Craig Duvall, Vanderbilt University

Date: 

Thursday, January 14, 2021, 12:00pm

 

Precision Biologic Medicines for Vascular Transplant and Osteoarthritis

Craig L. Duvall
Cornelius Vanderbilt Professor and Director of Undergraduate Studies of Biomedical Engineering
Vanderbilt University

Abstract: The Duvall Advanced Therapeutics Laboratory (ATL) specializes in design and application of smart polymer-based technologies for: (1) intracellular delivery of biological drugs such as peptides and nucleic acids, (2) proximity-activated targeting of drugs to sites of inflammation and matrix remodeling, (3) long-term, “on-demand” drug release from localized depots. The ATL also has a budding interest in molecular design and chemistry of RNA therapeutics. Technologies developed in the ATL are tuned for improving the therapeutic index of existing drugs and/or to serve as enabling technologies for manipulation of intracellular targets currently considered to be “undruggable”. Our work is applied to a variety of disease applications, with the current talk focusing on recent advances for osteoarthritis and vascular transplant.

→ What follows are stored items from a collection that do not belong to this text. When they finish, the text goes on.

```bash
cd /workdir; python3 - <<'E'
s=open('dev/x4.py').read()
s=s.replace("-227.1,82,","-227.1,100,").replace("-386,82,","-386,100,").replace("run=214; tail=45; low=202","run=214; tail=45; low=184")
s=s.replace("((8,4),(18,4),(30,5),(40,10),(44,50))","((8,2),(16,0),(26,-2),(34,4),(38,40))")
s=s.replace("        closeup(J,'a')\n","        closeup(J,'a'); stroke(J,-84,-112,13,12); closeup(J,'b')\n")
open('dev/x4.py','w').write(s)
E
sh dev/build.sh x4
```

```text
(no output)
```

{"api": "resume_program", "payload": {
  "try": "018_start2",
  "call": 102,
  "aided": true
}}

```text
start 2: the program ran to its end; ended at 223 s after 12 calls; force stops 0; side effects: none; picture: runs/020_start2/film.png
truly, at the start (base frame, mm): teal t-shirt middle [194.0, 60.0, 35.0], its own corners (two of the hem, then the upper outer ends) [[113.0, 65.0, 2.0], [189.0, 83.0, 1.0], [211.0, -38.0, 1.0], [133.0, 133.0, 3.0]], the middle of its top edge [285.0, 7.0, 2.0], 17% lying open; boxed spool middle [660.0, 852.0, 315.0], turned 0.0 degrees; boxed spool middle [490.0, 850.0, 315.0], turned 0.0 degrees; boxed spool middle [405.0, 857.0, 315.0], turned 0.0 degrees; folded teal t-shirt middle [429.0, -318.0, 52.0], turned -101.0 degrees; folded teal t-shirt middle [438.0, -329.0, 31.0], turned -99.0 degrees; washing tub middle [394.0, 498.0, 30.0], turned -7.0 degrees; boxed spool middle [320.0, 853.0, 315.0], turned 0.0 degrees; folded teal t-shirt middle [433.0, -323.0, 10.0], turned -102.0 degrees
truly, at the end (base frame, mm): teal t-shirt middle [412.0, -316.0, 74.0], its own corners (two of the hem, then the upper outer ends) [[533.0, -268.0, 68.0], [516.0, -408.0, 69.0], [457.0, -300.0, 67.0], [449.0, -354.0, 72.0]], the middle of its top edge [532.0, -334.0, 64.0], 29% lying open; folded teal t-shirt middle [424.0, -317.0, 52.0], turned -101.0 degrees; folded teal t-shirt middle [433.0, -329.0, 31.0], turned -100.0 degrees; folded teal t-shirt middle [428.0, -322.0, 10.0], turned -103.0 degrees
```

Bio: Dr. Craig L. Duvall is Cornelius Vanderbilt Professor and Director of Undergraduate Studies of Biomedical Engineering at Vanderbilt University. He completed his Ph.D. in BME at Georgia Tech and Emory University in 2007 under the guidance of Robert Guldberg, Ph.D. and W. Robert Taylor, M.D., Ph.D. His postdoc was in Bioengineering with Patrick Stayton and Allan Hoffman at the University of Washington through support from an NIH NRSA-funded postdoctoral fellowship. Based on these foundations, the Duvall Advanced Therapeutics Laboratory (ATL) was launched in the Vanderbilt Biomedical Engineering Department in 2010, and Dr. Duvall was promoted to Associate Professor in 2016, Professor in 2019, and Cornelius Vanderbilt Professor in 2019. Dr. Duvall's work has been recognized with several distinctions including the  Presidential Early Career Award for Scientists and Engineers (PECASE), NSF CAREER Award, Society for Biomaterials Young Investigator Award, Controlled Release Society Gene Delivery and Gene Editing Focus Group Young Investigator Award, Cellular and Molecular Bioengineering Young Innovator Award, AIMBE Fellow, BMES Fellow, and standing membership on the Gene and Drug Delivery NIH Study Section.